Five female scribes wrote the 62 panels of Hebrew for the Women's Torah Project. Among them was Rachel Reichhardt from São Paulo, Brazil. "I grew up as an Orthodox," she said. As a woman, "I couldn't even be close to the Torah."
Yet, she learned Hebrew, taught it and knew that one day she wanted to "work with the letters."
She went to rabbinical seminary in Buenos Aires, where she was required to study Hebrew theory alone, not with the men. In Israel, she found training but no one would teach her to do the most sacred task of all: write the name of God.
There are many Judaic laws governing the creation of a Torah, and scribes can spend a lifetime studying the laws relating to the calligraphy. Needles must be silver or gold — metals used in warfare are not to touch the Torah. Scribes are to think only holy thoughts as they work.
Parchment must be bought at a designated factory in Israel, by a man. When Rabbi Hanna Klebansky went to the factory to buy the parchment, she had to say she was purchasing it for her husband. Once she had the panels, she sent them to Graff and the project began.
"Each letter receives the energy of my thoughts," Klebansky said, as she pulled sinew through the parchment. "In the process I changed myself by thinking holy thoughts."
Graff, too, says she felt transformed by the project, which began because she wanted her daughter, Mollie Price, to be able to write the Torah. Graff, 59, grew up at a time when she wasn't allowed to even read from it. But now she feels a special connection to it.
Those involved in the project wonder if men will read from it or consider it not kosher. And the women scribes wonder if they will ever be hired again to write a Torah.
Orthodox Rabbi Moshe Kletenik, of the 120-year-old Bikur Cholim-Machzikay Hadath Congregation in Seward Park, said the Talmud, book of laws, prevents women from being scribes. "This isn't a matter of trends or anything else, this is ... not subject to change."
Klebansky said, "There are too few men willing to be heroes," and challenge tradition.
But Reform Rabbi Jacob Fine from Hillel, called the project "one of the monumental moments in the history of modern Judaism.
"It's unbelievable. It's very hard to fully appreciate the magnitude of something like this ... My daughter will have a different vision of what the Jewish community looks like and what's available to her as a Jewish woman."
The project drew artists to create everything from the mantle covering it to the copper crowns on the posts.
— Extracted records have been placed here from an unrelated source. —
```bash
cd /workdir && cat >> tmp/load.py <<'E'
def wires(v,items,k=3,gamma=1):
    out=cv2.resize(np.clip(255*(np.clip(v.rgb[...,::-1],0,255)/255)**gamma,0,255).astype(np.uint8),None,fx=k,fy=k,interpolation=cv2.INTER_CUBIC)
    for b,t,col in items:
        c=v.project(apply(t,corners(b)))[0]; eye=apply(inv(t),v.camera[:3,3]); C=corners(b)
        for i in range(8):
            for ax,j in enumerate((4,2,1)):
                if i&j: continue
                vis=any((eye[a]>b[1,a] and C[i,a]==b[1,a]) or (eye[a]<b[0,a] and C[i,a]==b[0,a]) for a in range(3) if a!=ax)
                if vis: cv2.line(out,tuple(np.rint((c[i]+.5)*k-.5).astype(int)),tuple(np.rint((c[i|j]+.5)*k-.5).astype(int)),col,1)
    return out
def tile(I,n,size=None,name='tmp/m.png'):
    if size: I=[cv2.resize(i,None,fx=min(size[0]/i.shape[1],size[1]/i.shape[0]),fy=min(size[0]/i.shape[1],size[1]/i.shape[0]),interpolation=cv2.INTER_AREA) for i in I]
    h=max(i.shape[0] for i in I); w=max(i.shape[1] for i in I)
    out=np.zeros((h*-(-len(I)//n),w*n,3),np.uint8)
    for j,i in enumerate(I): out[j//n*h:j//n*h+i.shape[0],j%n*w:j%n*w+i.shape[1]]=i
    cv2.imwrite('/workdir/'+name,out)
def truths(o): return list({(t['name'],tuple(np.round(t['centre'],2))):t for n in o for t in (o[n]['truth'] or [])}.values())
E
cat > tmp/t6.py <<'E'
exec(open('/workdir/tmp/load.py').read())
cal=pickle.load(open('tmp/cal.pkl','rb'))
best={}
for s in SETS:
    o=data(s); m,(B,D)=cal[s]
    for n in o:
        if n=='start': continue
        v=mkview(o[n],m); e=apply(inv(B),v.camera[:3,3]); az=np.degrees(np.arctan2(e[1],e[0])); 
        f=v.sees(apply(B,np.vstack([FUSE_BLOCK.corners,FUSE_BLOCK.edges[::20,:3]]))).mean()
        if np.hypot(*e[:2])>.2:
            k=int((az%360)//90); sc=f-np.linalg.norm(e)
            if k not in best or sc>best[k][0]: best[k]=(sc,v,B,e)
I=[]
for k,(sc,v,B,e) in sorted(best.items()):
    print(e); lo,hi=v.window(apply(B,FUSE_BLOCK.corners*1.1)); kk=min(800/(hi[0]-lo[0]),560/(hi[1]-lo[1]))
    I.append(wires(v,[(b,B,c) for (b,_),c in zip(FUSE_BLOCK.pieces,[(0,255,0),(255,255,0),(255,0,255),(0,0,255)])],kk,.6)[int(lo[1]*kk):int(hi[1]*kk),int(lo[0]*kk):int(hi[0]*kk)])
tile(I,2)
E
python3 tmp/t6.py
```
It also was an attraction for Jewish women who simply wanted to watch it come together, some traveling from across the country.
"I feel very drawn to this project," said Ada Molinoff, 64, of Salem, Ore. "I think the courage behind this is already part of our larger culture, and in the future people will say, 'Why not?' "
A few lines at the end of the Torah were left blank to allow as many women as possible to become part of the final process. Linda Coppleson from West Orange, N.J., washed her hands, donned a prayer shawl and then dipped a quill into an ink pot. Suzanne Hellerstein, 59, from Seattle, rested her hand on Coppleson's wrist.
The crowd gathered around the table was silent as slowly a letter was filled in. When it was done, there were smiles, hugs, tears and cheers: "Mazel tov!"